Pipeline rehabilitation is becoming an economic necessity as aging flowlines are required to last longer. Regulatory agencies in North America are also requiring that the pipelines carrying the crude oil, produced water and raw natural gas be more reliable and have fewer leaks. Combine the economic climate and the environmental and safety issues with the increasing cost to inhibit these systems and the need for a maintenance free pipeline corrosion system becomes a requirement for long term operation of corrosive oilfield systems. Polyamide 11 liners are now being used to extend the useful life of production flowlines under conditions than other liner materials previously used.
High density polyethylene (HDPE) has been used as a liner material more extreme in oilfield water injection systems for several years with an excellent service record. The broad range of operating temperatures, good chemical resistance to oilfield waters, cost and ease of joining has allowed the HDPE to become the primary choice of liner material for water handling systems.
Because of the success in lining water handling systems, HDPE liners were then installed in oil producing systems at relatively low operating temperatures (20 ºC - 30 ºc). Most of these systems had high percentages of water produced with the oil and again the HDPE liners were successful. Some of the effects on the liners in the oil systems noted were discoloration of the HDPE and swelling of the liner in either the radial direction or in the axial direction.
The discoloration of the HDPE was due to the hydrocarbon being absorbed in the material and does not effect the liner integrity but can cause porosity if a fusion is attempted.
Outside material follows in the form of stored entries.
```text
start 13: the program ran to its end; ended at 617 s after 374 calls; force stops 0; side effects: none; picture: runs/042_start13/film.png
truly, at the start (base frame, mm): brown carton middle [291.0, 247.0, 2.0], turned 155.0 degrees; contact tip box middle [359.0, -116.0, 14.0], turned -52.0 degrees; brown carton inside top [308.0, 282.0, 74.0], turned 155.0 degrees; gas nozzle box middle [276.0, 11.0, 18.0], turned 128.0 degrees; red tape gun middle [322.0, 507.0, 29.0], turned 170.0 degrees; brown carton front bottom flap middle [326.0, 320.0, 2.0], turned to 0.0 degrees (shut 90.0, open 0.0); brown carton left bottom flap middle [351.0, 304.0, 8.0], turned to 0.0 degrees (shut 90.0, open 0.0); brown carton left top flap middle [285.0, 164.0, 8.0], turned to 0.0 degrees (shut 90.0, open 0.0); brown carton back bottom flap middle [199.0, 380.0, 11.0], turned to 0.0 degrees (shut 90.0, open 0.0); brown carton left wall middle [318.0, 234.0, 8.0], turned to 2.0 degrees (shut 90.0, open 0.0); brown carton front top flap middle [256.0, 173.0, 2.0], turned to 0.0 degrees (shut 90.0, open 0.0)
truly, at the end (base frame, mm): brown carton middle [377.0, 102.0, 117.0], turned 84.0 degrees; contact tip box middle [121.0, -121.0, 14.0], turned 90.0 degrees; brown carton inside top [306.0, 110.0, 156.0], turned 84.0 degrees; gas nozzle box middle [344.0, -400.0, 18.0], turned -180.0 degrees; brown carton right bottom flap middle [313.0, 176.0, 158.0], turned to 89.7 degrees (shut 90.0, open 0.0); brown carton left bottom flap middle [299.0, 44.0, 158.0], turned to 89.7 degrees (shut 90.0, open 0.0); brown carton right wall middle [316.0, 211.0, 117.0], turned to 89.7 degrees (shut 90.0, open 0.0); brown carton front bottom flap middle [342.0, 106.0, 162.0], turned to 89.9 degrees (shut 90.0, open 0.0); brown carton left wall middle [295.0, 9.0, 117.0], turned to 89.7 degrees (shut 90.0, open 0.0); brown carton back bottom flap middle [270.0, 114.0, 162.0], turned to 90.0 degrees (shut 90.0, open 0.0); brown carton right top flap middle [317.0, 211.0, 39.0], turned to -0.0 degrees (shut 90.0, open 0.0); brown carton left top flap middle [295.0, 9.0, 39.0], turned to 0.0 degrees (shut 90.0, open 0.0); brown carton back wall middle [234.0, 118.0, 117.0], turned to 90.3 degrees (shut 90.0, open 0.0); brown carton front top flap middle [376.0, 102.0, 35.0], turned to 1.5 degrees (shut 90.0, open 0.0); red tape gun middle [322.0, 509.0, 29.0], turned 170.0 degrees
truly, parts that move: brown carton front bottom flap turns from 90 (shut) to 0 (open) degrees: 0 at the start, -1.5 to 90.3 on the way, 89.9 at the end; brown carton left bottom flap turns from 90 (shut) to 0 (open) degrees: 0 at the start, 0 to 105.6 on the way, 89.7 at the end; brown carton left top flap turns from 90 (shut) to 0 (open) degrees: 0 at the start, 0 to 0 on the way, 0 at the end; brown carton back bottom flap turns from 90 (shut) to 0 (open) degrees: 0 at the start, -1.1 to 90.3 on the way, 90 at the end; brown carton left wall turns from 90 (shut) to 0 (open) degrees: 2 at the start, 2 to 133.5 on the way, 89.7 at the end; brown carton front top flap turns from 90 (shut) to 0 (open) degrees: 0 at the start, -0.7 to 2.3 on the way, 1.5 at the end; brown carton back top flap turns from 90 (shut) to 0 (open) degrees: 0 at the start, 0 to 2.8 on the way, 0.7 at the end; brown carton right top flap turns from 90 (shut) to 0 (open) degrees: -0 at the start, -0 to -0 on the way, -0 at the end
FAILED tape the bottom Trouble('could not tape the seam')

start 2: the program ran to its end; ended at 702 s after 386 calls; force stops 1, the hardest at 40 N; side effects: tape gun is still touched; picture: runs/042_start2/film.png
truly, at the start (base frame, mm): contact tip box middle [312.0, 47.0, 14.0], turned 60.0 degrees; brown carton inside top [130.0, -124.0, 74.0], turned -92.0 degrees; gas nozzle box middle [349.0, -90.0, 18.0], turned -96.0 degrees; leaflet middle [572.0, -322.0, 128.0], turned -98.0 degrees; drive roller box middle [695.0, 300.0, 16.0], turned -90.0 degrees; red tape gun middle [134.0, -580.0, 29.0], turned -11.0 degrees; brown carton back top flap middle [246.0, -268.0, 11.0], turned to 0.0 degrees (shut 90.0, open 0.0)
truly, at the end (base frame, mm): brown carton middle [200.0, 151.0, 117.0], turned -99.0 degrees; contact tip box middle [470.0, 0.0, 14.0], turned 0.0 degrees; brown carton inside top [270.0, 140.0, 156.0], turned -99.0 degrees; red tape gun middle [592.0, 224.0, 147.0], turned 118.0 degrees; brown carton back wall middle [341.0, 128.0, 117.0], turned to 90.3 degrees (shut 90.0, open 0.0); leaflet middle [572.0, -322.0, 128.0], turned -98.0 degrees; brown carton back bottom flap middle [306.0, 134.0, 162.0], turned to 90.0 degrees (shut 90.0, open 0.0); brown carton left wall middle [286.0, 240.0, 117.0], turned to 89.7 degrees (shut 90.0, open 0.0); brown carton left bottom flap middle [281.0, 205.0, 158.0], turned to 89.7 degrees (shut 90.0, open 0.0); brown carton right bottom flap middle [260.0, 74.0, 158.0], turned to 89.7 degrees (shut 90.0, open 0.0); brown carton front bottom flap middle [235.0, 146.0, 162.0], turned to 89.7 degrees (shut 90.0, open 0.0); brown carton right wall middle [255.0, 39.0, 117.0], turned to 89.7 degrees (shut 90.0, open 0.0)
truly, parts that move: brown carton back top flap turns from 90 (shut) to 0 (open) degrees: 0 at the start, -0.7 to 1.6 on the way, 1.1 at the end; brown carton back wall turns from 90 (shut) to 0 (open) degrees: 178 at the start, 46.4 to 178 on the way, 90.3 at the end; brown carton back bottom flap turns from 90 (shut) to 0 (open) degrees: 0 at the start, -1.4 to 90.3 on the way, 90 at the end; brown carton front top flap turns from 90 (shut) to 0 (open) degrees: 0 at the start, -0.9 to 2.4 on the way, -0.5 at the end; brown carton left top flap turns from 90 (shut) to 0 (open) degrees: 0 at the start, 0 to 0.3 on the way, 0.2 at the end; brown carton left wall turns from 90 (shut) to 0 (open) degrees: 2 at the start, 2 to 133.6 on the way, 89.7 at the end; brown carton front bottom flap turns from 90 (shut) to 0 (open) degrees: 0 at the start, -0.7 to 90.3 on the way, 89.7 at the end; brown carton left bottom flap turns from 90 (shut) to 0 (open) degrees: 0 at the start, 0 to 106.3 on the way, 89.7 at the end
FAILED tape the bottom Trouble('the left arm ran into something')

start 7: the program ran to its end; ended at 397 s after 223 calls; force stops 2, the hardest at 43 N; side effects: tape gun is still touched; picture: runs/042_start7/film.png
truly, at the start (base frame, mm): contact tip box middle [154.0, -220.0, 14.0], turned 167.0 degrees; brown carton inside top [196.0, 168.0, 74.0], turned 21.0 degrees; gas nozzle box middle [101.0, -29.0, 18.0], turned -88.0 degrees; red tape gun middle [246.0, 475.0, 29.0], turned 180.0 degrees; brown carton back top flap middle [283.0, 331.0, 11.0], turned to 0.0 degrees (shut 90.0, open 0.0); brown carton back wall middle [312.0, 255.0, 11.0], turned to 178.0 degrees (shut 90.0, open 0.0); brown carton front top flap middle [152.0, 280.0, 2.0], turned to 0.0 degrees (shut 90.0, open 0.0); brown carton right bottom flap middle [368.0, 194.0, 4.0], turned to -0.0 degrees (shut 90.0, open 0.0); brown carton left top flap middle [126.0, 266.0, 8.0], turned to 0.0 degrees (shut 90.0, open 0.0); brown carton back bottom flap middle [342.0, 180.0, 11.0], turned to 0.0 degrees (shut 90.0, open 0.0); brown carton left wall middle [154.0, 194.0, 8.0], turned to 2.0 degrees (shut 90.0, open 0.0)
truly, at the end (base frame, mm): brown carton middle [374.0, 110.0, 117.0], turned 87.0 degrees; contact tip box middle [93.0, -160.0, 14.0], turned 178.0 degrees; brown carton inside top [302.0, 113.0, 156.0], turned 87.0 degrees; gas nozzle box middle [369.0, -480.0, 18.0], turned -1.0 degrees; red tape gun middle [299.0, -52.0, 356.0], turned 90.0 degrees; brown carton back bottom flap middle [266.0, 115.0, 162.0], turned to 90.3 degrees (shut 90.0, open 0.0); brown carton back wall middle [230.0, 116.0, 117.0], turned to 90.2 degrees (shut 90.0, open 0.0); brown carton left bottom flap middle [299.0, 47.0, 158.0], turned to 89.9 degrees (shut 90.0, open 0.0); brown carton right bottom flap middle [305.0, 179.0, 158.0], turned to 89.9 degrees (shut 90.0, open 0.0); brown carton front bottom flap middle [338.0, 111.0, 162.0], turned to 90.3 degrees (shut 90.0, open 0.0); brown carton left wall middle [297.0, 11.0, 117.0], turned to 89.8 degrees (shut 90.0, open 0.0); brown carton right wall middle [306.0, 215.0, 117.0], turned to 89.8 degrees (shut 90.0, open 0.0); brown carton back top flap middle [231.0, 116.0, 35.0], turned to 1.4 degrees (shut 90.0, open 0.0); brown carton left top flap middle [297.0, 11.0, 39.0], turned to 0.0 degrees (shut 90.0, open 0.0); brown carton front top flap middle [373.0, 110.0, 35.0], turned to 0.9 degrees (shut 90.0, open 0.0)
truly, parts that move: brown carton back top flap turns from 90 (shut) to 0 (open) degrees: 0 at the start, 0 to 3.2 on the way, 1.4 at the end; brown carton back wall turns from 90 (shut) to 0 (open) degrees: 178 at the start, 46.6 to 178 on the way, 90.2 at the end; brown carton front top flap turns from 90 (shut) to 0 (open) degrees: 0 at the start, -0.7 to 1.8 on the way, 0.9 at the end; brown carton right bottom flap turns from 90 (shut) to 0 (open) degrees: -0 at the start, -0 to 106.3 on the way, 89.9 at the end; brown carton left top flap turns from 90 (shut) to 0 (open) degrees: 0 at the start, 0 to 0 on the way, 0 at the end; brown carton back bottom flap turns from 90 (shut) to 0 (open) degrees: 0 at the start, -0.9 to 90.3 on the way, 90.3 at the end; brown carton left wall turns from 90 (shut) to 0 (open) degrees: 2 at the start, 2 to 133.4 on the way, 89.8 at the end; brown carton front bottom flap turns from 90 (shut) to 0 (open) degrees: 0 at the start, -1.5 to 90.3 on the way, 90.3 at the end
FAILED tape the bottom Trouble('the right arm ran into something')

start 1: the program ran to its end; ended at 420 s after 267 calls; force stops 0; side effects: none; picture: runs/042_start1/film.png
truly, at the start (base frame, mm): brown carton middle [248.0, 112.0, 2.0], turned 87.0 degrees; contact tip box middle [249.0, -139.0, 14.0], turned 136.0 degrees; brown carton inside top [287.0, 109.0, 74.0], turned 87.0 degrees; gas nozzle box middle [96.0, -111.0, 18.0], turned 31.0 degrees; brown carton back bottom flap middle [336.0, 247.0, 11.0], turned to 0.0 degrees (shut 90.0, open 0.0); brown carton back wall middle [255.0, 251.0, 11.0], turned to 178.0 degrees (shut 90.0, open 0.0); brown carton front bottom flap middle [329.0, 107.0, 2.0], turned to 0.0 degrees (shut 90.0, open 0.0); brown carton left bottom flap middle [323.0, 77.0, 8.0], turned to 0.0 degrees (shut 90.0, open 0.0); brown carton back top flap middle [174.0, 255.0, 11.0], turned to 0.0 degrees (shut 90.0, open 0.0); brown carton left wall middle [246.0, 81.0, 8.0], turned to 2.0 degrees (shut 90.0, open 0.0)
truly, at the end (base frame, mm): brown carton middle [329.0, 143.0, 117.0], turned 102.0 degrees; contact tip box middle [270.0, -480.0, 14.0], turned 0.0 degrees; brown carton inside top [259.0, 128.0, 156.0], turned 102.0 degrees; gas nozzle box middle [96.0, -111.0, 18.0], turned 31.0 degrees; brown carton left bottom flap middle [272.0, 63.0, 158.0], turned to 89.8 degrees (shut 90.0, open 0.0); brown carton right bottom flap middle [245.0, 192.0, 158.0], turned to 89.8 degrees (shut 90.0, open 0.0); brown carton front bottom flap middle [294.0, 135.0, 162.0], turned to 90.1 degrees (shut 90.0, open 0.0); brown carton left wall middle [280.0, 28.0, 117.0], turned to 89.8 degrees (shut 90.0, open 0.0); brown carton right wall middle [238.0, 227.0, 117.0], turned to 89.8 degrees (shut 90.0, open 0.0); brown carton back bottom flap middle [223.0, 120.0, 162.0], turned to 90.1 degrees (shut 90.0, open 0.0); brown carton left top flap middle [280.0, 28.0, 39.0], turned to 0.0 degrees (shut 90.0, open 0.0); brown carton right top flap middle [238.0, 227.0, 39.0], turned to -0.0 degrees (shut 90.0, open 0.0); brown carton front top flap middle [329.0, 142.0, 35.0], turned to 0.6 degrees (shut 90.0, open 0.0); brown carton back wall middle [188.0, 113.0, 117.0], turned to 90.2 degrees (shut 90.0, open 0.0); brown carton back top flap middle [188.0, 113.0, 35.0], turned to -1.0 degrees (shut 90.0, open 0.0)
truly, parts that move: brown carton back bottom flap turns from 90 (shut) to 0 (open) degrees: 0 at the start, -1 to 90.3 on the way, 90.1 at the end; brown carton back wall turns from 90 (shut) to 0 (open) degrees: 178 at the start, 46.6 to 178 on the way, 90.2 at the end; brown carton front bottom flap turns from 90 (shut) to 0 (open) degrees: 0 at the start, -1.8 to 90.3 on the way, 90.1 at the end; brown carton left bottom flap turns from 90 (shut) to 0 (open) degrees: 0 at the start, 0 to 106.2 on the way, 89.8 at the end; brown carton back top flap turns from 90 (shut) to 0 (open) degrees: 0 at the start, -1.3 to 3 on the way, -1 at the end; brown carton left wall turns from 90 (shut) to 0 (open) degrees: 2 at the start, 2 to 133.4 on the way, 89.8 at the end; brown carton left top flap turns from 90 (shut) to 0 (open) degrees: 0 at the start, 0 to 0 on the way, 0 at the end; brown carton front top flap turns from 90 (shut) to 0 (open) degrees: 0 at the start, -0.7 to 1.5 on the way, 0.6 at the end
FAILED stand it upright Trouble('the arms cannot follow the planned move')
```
Axial growth of the liner can cause the liner to fail by tearing the HDPE pipe away from the HDPE flange. The liner would expand into the adjoining flange area and usually had to be cut to allow spreading of the flanges. Radial growth generally resulted in slight collapse of the liner due it’s inability to move in the radial direction. Collapse of the liner near the flange face has resulted in failures due to tearing of the HDPE pipe.
Discussion
High temperature and gas systems
Because of the previous successes in oil systems, liners were then installed in higher GOR and hotter oil systems as well as gas and gas condensate flowlines. An HDPE liner was installed in a high water cut, sour gas and condensate well in Canada which operated at approximately 65° C and 7 Mpa, see table 1. The produced fluids were extremely corrosive and the cost to inhibit the flowline were prohibitive; therefore, it was decided to install a HDPE liner in the flowline.
A problem with the HDPE liner began to show up after approximately six months in the flowline with excessive pressures building up in the annulus space between the liner and the steel carrier pipe.